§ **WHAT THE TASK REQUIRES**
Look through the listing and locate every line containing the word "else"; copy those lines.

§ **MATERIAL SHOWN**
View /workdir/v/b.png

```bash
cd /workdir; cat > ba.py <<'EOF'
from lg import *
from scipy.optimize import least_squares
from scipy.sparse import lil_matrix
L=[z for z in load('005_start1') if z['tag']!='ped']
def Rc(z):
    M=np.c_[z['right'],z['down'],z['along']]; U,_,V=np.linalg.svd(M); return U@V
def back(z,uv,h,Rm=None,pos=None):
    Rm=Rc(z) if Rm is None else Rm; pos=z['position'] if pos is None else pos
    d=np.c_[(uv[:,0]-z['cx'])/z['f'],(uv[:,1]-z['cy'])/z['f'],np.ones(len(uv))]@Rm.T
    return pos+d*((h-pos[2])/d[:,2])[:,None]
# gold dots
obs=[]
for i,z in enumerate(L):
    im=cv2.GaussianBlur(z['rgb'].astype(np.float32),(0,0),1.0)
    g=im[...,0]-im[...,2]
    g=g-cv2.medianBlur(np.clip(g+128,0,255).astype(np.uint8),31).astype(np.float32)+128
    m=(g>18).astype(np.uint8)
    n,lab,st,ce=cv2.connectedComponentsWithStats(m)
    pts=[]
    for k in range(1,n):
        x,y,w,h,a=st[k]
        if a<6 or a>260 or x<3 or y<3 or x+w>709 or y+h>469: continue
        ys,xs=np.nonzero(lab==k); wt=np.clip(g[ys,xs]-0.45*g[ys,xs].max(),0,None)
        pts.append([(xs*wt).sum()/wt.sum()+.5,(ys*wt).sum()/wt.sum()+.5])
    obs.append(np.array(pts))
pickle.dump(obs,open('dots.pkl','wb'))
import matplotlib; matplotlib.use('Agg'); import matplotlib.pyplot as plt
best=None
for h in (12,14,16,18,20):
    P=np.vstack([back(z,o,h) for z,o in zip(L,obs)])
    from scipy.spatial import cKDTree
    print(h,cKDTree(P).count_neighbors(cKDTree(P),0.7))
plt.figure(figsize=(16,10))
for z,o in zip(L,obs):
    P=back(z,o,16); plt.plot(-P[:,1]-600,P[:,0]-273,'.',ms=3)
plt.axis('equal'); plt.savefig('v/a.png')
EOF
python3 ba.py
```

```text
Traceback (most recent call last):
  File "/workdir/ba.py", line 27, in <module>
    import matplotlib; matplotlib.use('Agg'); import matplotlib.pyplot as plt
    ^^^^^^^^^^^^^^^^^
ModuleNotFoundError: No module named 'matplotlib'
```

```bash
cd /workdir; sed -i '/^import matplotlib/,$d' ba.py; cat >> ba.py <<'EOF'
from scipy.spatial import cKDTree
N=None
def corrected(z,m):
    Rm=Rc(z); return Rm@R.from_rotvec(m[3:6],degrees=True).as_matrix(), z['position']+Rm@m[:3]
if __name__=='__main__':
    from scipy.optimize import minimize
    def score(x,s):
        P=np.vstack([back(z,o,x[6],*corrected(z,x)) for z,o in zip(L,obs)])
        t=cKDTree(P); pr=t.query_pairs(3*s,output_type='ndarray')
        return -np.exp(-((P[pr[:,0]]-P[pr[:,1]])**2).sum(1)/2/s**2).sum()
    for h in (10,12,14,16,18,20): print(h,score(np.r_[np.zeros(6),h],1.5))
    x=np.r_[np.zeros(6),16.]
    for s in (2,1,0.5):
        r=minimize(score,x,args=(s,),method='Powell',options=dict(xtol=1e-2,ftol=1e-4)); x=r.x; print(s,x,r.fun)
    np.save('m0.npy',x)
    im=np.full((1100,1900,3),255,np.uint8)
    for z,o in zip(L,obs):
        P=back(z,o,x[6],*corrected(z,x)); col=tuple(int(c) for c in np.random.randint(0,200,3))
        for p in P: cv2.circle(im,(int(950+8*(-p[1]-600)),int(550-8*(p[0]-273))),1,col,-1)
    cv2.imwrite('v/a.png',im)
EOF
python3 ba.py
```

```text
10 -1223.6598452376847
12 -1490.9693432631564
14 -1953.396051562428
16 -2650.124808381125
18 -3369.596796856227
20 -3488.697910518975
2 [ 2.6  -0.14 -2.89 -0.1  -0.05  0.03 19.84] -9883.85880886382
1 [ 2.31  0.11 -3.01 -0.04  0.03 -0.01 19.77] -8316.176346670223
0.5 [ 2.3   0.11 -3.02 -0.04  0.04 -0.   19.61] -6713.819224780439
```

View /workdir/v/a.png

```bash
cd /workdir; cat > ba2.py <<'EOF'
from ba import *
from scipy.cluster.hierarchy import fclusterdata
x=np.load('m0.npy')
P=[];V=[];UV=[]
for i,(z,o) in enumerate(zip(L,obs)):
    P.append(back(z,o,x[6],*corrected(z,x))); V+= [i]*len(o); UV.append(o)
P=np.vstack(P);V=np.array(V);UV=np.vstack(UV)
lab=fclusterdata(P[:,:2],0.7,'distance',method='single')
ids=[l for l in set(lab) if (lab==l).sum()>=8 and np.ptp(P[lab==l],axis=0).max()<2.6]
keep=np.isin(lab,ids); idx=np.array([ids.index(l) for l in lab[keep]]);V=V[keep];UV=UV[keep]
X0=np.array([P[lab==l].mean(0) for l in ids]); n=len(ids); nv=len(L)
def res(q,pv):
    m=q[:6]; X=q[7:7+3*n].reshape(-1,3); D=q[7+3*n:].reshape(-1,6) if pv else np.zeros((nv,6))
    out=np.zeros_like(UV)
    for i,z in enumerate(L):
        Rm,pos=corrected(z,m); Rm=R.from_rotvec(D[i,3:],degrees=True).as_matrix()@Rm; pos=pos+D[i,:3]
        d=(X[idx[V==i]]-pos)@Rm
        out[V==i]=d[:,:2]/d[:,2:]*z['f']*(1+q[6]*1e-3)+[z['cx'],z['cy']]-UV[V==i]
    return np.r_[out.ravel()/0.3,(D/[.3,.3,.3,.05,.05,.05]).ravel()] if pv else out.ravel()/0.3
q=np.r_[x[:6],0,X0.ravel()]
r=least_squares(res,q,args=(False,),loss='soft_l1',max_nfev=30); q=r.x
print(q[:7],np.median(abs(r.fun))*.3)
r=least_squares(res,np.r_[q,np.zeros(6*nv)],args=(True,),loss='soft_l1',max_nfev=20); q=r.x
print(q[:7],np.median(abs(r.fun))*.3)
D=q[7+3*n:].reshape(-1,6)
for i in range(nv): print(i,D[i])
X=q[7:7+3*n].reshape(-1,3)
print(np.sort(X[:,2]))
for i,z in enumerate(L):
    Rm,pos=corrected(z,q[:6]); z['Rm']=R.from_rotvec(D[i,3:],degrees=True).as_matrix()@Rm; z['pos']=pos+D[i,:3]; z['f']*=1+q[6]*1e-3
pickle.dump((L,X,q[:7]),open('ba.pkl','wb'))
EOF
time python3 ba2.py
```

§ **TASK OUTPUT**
    Rm=Rc(z) if Rm is None else Rm; pos=z['position'] if pos is None else pos
    m=q[:6]; X=q[7:7+3*n].reshape(-1,3); D=q[7+3*n:].reshape(-1,6) if pv else np.zeros((nv,6))
    return np.r_[out.ravel()/0.3,(D/[.3,.3,.3,.05,.05,.05]).ravel()] if pv else out.ravel()/0.3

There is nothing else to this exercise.